NOTE–THIS ISSUE SHOULD NOT BE CONFUSED WITH THE GDL-C ISSUE FROM GABELLI WHICH THE INFAMOUS GRIDBIRD TALKS (TYPES) ABOUT. THAT ISSUE IS DIFFERENT FROM THIS ISSUE, BUT HAS SOME SIMILARITIES.
Leave it to Mario Gabelli and his team to come up with different varieties of preferred stock to raise cash for a closed end fund–in this case the closed end fund is the Gabelli Go Anywhere Fund (AMEX:GGO). As the name indicates the fund can own securities from any sector of the marketplace–stocks, bonds from any foreign and domestic issuers. The fund is about $55 million in size.
As we reviewed this fund it became obvious to us that the ones making out the best with this fund is the Gabelli Funds LLC as total return since inception in mid 2016 is negative–that’s hard to do with the stock market up as much as it has been over that time frame (the SP500 is up around 20%). We do note that the net asset value of the fund has been flat over the last 9 months. All in all the Go Anywhere Fund is a pretty lousy CEF.
In spite of the lousy performance of the CEF they fund part of their investments with a Cumulative Puttable Preferred Stock–the preferred stock is unrated. Being a closed end fund the company is required to maintain at least a 200% asset coverage ratio on senior securities which, as a preferred stock holder, provides the safety we love.
The preferred stock was originally issued in July, 2016 as part of a combination share which was sold for $100/share. This represented 3 common shares and 1 cumulative, puttable preferred share. This combination share traded on the exchange until November, 2016 when the common and preferred shares were split and commenced independent trading.
The preferred shares traded around $54 to start, but only carry a liquidation preference of $40/share. The giant kicker was the preferred carried a 8% coupon during the 1st year. By the middle of 2017 the preferred shares had fallen to the $44-45 area as the ‘teaser’ rate was set to come to an end.
For years 2 and 3 the preferred shares pay a coupon of 5% (based on $40/share liquidation preference) meaning a 50 cent/quarter distribution.

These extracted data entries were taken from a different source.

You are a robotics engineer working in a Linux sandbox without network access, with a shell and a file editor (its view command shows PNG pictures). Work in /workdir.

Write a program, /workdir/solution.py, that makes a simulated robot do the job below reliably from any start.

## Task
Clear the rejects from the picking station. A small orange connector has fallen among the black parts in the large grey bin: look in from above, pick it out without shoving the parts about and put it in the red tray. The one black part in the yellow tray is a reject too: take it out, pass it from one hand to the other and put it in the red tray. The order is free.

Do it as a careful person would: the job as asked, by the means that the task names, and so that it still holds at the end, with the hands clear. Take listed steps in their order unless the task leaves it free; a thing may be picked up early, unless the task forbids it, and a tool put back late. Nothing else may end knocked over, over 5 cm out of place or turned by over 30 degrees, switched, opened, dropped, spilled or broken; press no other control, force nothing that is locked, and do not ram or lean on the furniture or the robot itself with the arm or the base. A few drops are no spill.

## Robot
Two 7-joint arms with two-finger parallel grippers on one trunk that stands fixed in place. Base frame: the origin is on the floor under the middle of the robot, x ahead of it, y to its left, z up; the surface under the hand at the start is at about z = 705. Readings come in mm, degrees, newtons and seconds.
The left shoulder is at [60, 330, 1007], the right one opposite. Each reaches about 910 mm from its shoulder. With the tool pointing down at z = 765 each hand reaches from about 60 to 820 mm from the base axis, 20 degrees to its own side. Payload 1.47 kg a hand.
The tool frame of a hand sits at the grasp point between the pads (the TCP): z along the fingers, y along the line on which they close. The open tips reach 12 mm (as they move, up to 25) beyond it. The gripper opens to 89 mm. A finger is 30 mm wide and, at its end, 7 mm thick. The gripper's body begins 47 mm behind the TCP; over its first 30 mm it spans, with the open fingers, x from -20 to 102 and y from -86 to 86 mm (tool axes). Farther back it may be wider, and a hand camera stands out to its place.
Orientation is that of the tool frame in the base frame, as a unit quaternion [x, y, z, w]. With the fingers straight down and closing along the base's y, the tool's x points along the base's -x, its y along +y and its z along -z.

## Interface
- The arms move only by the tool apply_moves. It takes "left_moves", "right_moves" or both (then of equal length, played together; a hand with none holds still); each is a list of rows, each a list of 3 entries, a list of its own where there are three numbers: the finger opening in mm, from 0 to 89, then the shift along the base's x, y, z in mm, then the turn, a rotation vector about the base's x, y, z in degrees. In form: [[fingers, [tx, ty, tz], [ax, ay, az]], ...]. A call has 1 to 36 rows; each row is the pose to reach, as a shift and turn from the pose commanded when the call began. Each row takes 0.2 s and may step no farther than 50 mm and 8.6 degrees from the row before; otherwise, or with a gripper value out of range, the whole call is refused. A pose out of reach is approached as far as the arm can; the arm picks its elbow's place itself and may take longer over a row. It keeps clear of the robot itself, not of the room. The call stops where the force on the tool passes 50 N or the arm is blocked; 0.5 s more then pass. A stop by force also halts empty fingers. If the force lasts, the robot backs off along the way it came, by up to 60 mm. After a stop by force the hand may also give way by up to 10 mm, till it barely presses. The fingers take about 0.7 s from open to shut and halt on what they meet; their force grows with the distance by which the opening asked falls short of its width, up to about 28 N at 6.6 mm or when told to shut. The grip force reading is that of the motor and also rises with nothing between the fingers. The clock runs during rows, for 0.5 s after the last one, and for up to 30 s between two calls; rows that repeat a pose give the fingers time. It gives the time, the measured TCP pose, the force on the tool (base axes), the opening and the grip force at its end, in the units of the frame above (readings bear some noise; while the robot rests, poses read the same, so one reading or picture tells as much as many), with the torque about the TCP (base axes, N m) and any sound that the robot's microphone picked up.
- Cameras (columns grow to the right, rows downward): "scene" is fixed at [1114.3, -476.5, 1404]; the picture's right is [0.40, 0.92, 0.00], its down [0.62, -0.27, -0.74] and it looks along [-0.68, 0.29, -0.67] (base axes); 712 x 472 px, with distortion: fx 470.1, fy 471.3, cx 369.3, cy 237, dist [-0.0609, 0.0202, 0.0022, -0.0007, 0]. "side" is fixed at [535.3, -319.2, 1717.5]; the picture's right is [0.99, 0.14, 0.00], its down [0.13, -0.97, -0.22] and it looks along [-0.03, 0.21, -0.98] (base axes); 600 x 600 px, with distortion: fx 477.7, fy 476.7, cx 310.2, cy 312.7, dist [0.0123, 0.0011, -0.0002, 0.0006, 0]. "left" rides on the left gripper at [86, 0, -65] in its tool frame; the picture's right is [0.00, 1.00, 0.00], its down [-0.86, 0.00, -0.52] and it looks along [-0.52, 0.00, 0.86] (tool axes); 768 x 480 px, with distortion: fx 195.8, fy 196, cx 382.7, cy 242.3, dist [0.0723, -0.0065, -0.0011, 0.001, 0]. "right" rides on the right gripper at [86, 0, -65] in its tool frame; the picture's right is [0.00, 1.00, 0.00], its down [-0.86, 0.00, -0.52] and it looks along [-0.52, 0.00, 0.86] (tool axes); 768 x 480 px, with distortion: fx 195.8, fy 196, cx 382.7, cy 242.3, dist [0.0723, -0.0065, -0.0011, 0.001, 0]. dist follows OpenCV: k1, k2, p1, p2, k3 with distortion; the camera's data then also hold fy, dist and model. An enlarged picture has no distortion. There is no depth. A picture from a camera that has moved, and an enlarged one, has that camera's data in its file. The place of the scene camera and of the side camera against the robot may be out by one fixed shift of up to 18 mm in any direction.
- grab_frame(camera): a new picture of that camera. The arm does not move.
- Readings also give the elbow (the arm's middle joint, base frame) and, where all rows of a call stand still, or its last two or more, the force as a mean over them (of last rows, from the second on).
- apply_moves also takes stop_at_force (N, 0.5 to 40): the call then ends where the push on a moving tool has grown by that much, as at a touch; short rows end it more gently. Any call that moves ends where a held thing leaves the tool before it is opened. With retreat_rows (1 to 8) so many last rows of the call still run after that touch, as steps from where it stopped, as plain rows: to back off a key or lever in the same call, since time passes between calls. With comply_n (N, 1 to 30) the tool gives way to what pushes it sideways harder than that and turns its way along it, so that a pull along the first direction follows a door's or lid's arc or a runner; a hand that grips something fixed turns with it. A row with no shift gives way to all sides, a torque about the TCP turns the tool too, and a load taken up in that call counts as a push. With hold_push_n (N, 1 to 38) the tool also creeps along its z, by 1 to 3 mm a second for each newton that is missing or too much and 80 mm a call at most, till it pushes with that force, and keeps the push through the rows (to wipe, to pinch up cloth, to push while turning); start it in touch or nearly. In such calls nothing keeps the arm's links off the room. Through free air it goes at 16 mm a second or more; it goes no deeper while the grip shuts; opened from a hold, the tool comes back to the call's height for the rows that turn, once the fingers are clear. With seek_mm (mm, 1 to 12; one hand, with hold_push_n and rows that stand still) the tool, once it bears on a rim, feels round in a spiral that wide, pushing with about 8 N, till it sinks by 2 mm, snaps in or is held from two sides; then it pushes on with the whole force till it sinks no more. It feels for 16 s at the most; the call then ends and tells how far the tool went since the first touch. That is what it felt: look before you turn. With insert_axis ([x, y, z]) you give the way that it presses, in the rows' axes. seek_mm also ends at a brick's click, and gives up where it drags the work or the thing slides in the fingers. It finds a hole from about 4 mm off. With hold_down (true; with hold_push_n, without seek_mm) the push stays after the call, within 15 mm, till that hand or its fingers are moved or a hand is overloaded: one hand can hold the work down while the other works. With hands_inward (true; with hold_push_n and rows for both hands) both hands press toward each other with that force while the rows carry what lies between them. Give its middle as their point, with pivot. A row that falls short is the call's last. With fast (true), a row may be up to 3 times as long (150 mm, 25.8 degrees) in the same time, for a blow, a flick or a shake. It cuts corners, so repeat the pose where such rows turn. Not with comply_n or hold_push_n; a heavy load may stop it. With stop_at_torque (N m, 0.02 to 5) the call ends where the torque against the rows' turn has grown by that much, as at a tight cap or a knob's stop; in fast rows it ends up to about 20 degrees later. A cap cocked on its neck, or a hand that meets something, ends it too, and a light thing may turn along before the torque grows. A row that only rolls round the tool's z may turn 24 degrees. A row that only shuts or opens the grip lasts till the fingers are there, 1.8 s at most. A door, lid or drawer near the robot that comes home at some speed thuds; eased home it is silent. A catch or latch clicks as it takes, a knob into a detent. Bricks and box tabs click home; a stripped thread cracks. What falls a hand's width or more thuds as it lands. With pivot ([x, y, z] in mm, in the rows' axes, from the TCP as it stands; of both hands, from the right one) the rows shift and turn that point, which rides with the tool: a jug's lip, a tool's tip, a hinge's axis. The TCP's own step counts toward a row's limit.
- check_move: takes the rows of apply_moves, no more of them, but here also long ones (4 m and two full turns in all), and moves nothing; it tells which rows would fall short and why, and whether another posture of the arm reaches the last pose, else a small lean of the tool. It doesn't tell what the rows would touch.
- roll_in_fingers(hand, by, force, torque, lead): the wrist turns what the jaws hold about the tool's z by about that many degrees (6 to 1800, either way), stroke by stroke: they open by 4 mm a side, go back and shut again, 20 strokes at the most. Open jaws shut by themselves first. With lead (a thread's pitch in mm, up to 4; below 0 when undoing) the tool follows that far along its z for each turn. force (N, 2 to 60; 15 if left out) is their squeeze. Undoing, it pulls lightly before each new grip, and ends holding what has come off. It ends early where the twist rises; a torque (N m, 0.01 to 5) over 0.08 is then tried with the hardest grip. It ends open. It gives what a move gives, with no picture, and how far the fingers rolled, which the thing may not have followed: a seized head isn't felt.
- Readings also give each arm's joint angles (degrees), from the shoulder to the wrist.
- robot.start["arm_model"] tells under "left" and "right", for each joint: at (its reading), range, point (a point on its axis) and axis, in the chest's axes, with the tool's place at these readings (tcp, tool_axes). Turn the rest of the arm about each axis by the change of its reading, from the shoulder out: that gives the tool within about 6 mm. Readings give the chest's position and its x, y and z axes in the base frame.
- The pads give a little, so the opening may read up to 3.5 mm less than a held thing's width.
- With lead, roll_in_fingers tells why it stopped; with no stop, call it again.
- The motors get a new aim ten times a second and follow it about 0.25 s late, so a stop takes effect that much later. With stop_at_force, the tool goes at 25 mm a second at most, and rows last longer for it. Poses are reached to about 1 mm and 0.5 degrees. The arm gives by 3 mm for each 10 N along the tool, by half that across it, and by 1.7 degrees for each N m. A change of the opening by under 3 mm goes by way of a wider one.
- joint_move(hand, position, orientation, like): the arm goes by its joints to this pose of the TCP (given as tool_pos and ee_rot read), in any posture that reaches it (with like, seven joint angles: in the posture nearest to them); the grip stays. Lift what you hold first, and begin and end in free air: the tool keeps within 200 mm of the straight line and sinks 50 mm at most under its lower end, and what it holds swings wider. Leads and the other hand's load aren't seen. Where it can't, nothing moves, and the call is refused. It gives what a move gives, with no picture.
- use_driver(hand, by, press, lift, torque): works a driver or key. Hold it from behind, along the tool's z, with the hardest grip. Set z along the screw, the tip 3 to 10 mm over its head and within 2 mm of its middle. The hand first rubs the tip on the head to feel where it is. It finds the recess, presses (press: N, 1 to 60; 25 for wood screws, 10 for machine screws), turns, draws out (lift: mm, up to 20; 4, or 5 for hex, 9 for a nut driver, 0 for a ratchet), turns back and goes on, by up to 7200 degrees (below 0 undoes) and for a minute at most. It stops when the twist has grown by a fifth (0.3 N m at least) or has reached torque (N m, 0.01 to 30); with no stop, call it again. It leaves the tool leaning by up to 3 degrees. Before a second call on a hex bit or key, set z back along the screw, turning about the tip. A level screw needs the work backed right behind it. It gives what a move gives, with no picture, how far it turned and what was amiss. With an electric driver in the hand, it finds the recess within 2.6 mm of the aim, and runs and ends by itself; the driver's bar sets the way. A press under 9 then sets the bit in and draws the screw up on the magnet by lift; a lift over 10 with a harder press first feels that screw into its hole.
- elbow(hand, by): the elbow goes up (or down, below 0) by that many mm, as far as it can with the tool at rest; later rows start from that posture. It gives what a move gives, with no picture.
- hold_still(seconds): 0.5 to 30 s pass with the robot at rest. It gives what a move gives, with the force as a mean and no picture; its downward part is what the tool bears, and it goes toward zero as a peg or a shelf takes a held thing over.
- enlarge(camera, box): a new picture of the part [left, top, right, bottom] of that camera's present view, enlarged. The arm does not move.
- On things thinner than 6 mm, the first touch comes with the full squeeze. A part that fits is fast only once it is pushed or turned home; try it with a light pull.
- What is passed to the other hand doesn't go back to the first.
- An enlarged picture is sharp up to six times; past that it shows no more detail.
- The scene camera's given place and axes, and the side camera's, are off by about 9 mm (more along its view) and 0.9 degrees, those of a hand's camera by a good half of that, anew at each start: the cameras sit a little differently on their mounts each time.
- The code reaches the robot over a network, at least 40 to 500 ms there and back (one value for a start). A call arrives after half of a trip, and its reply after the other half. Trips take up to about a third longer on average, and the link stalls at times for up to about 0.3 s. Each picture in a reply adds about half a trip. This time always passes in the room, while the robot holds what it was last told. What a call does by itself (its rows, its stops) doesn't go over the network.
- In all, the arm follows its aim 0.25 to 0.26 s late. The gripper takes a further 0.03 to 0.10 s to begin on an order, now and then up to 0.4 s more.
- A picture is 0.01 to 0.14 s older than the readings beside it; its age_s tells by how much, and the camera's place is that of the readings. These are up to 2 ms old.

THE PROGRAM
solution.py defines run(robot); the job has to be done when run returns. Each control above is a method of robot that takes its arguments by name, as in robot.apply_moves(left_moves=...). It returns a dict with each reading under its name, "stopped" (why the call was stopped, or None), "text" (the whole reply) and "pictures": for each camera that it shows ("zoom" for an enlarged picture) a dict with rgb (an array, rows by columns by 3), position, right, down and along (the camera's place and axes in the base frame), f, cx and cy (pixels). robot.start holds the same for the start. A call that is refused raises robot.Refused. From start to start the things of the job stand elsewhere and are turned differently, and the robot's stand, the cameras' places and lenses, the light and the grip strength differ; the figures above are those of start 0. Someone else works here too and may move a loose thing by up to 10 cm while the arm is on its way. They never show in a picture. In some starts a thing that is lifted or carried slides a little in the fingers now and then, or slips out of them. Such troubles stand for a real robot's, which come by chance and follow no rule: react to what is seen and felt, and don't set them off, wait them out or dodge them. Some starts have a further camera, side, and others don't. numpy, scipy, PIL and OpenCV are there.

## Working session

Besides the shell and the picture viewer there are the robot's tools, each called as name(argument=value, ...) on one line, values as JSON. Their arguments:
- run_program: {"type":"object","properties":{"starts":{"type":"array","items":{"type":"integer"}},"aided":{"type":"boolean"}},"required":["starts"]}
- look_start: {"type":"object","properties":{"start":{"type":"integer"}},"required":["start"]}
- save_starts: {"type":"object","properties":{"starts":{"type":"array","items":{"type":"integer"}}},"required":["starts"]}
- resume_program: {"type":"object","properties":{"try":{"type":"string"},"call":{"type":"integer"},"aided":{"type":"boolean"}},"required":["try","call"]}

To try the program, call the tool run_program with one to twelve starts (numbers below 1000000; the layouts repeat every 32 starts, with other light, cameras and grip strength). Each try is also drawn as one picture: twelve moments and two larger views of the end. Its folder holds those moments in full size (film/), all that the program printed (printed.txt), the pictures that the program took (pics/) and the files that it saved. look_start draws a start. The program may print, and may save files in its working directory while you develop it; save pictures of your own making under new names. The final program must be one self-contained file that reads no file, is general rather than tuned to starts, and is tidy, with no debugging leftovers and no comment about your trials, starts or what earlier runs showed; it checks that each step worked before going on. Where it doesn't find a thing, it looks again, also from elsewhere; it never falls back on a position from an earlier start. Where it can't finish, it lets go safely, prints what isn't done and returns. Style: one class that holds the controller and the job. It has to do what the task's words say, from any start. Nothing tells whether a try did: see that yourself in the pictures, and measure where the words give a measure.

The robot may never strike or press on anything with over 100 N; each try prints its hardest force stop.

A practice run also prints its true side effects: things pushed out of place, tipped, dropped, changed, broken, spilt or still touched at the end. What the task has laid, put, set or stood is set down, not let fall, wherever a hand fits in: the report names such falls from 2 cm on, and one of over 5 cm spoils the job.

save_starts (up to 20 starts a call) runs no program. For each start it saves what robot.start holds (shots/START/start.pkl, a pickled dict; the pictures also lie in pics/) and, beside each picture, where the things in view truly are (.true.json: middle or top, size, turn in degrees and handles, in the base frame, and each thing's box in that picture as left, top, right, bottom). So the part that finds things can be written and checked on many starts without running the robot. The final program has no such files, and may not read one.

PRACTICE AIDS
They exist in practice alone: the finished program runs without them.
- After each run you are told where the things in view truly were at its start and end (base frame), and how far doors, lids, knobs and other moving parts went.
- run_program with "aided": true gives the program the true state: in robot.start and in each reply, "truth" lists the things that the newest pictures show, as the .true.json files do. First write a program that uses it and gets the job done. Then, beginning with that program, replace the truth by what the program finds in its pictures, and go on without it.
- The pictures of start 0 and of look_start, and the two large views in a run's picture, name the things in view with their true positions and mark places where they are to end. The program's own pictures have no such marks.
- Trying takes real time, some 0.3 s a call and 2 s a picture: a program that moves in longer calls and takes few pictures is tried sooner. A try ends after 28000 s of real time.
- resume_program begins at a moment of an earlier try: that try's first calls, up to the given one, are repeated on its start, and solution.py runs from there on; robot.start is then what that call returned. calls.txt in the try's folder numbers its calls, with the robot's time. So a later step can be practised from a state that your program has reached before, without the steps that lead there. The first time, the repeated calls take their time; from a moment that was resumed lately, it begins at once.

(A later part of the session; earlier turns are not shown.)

After this time the distribution will be at a rate of 200 basis points over the 10 year treasury, but NOT LESS than 5% nor more than 7%.
Holders of the preferred stock will have the option of ‘putting’ the shares to the fund at $40/share in 2019 and 2021. After the second ‘puttable’ period the shares will become perpetual preferreds with normal terms of redemption applying.
An addition factor of this preferred stock is that the CEF is required to make a tender offer for any and all common shares in 2021. If all shares were tendered the CEF would in effect be liquidated and preferred holders would be paid at $40/share.
It should be noted that this preferred issue trades “by appointment”–meaning tight limits and patience is required to purchase shares. Shares last traded at $42/share meaning a current yield of 4.8%.
We are considering trying to purchase a small 100 share sampler for the Medium Duration Income Portfolio as it fits the needs of the conservative investor. A bit more due diligence is needed before we buy.
We encourage anyone with an interest to read the offering documents which can be found here.
This is not a recommendation for anyone to purchase these shares as we don’t ever make recommendations of buy or sell to anyone (except ourselves).